New In Store: Merwin & More

Nothing makes us happier here at Malvern than frantically tearing open carefully unpacking a shipment of lovely new books—and these recent arrivals from Copper Canyon Press certainly produced an immoderate amount of booksellers’ glee. Copper Canyon have been publishing poetry since 1972, and their titles include renowned and emerging American poets, poetry in translation, anthologies, and re-issues of classic collections. Let’s take a look at the cream of the Copper now gracing our shelves…

New Books 1

The Moon before Morning by W.S. Merwin ($24; hardback)—a stunning new collection from our seventeenth Poet Laureate. Lyrical, elegant, and transcendent, the poems in this volume suggest that, at the age of eighty-six, two-time Pulitzer Prize winner Merwin is writing some of the best poetry of his life.

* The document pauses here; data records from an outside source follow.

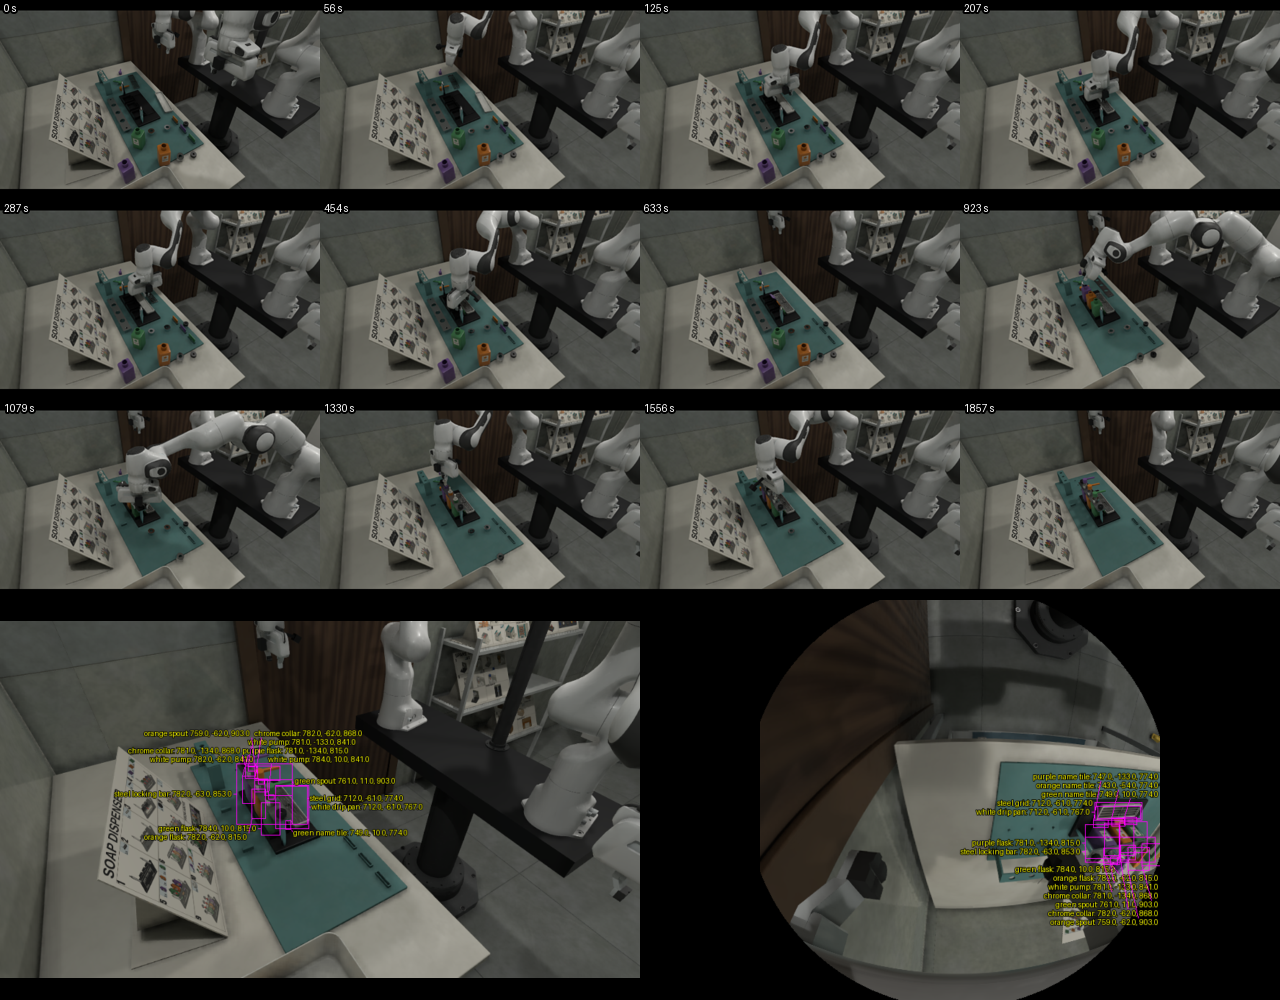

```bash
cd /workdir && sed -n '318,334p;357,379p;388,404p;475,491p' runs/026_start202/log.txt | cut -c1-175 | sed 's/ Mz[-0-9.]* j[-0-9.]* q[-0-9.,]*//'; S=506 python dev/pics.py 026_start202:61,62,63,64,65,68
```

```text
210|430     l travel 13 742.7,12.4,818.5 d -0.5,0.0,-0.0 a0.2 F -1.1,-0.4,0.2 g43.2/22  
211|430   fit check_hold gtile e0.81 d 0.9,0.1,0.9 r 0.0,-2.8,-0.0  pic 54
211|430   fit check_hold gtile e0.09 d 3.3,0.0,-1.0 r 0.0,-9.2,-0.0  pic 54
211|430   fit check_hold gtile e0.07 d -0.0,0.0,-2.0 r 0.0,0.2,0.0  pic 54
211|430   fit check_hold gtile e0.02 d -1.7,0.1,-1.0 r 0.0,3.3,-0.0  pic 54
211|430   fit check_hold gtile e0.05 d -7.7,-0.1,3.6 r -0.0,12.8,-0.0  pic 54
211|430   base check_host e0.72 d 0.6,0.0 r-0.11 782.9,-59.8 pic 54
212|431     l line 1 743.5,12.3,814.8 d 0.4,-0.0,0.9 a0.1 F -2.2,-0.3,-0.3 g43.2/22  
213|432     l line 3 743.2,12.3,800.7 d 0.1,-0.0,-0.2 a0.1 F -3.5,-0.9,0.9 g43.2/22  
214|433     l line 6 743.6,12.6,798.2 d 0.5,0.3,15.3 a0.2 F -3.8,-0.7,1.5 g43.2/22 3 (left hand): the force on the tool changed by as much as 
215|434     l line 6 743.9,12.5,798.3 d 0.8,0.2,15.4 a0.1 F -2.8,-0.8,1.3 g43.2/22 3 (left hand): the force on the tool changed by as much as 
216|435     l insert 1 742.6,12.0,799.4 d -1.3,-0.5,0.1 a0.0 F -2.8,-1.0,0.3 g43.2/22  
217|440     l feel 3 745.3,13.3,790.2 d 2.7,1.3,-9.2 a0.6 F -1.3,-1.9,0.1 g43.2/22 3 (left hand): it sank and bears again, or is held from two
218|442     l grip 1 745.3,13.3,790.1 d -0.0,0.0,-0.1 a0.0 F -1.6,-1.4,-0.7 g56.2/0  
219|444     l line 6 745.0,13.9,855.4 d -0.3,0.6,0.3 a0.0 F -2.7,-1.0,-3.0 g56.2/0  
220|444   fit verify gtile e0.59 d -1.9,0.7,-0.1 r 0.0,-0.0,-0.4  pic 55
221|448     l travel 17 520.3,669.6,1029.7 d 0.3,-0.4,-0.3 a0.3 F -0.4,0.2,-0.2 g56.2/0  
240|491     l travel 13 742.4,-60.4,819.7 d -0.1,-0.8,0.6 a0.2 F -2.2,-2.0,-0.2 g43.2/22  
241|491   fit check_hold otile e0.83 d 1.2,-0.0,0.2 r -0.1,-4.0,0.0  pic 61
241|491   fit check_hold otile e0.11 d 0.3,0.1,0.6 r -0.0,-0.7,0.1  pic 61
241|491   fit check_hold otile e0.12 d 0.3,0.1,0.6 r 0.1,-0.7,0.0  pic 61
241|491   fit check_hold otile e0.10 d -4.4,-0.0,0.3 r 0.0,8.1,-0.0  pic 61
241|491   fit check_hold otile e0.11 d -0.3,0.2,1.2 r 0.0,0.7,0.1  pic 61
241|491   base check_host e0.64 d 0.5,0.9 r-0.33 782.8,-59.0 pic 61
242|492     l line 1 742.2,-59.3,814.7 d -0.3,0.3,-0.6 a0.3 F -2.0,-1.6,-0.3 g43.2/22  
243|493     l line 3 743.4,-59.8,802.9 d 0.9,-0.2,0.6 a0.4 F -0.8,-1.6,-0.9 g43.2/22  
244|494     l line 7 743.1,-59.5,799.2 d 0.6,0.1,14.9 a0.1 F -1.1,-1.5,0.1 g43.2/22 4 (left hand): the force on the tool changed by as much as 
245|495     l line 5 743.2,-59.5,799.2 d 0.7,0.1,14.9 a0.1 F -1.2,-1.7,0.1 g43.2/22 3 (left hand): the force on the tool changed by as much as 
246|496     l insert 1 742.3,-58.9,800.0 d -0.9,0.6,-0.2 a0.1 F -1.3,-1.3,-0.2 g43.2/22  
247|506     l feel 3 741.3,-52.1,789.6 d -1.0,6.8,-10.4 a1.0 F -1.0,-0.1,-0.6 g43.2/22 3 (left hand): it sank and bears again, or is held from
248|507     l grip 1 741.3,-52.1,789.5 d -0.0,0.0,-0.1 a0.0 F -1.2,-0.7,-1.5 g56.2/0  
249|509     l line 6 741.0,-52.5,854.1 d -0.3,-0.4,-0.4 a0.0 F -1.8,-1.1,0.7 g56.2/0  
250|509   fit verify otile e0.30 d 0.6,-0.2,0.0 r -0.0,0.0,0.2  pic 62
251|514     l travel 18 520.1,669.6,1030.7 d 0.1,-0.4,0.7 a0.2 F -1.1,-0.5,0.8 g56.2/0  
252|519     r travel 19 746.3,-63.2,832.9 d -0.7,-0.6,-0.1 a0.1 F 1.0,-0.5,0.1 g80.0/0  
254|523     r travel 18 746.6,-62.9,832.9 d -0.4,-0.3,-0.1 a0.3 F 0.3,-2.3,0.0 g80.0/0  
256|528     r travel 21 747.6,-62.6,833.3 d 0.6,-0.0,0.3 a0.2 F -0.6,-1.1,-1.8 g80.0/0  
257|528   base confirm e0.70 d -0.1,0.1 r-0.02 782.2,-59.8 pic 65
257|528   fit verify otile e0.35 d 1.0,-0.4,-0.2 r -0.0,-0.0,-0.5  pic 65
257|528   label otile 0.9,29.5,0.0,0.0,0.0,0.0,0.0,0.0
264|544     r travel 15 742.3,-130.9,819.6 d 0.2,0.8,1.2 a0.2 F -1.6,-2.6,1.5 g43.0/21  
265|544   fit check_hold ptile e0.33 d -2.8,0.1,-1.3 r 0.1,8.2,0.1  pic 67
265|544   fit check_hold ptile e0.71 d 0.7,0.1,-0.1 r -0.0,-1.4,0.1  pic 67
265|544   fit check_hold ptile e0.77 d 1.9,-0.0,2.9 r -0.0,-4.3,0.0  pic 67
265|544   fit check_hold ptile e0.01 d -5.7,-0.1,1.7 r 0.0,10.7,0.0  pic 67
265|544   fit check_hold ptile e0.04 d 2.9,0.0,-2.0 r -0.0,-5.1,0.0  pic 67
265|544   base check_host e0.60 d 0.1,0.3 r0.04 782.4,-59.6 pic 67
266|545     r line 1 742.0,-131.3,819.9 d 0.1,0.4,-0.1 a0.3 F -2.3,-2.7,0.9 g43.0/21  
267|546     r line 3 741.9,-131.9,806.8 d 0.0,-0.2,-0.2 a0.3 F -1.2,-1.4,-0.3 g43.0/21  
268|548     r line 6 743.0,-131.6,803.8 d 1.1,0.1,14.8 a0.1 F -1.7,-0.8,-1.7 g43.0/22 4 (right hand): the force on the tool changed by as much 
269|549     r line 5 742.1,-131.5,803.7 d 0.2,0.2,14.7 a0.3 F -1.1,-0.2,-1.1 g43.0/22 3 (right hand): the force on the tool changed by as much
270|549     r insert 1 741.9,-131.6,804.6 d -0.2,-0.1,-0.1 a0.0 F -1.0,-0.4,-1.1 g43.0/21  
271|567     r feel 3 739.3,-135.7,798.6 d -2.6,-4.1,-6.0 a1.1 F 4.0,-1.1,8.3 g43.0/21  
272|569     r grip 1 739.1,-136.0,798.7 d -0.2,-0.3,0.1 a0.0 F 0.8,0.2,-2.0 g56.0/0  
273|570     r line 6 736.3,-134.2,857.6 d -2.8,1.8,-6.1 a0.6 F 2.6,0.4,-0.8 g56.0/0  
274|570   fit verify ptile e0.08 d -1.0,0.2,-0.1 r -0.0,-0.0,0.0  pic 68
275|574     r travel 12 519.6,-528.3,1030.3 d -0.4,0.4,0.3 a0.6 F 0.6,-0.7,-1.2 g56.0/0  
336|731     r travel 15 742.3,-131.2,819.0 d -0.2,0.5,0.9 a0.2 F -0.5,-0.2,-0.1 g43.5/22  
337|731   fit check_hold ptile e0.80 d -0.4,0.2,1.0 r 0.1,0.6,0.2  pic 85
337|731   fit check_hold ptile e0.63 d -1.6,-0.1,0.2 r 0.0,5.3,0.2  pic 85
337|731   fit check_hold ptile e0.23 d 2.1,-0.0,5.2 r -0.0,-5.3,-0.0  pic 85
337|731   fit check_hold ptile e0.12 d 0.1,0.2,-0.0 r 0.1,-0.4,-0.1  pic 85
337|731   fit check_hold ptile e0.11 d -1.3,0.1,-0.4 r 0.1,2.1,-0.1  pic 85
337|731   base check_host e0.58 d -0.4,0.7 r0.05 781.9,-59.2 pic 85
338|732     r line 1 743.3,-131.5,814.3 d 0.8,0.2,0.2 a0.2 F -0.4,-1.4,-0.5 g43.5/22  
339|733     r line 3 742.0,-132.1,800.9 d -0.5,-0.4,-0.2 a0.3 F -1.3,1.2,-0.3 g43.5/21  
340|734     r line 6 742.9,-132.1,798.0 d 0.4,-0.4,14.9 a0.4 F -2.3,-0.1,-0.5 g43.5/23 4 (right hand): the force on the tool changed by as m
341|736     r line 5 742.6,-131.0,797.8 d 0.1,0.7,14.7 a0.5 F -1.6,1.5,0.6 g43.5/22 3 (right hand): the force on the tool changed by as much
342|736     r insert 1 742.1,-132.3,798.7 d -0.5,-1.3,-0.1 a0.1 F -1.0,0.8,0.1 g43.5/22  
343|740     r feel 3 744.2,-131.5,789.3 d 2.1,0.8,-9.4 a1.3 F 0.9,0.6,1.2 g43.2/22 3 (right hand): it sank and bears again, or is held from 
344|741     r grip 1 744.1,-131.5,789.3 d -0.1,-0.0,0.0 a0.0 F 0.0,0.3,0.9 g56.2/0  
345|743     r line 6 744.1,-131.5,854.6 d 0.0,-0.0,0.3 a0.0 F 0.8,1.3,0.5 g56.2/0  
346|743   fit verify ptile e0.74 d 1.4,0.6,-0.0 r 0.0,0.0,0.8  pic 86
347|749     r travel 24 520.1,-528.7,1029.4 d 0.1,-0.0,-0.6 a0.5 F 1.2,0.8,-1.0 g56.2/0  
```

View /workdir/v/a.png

Upgraded to Serious by Heather McHugh ($22; hardback)—McHugh’s eighth collection was honored as a “Book of the Year” by Publishers Weekly. These poems are frank and funny, full of fast-paced banter and linguistic acrobatics.

Radio Crackling, Radio Gone by Lisa Olstein ($15; paperback)—winner of Copper Canyon’s 2005 Hayden Carruth Award for New Emerging Poets, Radio Crackling creates a dreamscape filled with paradox and uncertainty, and guides the reader through this eerie world with remarkable intelligence and energy.

New In 2

Human Dark with Sugar by Brenda Shaughnessy ($15; paperback)—winner of the James Laughlin Award for the best second book of poems by an American poet (no sophomore slump here!), Human Dark with Sugar shuns sentimentality in favor of forthright, sexy, self-aware verse that somehow feels both playfully improvisational and assiduously controlled.

Crow with No Mouth by Ikkyū ($14; paperback)—Fifteenth-century Zen master Ikkyū Sojun only lasted nine days as headmaster of the great temple at Kyoto… and when he quit he invited his fellow monks to look for him in the sake parlors of the Pleasure Quarters. His short poems are as bawdy and robust as you’d expect from an iconoclastic ex-monk who despised authority and revered erotic love.

The Monster Loves His Labyrinth by Charles Simić ($14; paperback)—a collection of the 2007 U.S. Poet Laureate’s notebook entries, this book offers a fascinating glimpse into the preoccupations of one of our most acclaimed poets. These epigrams and vignettes offer moments of stunning beauty interspersed with biting humor.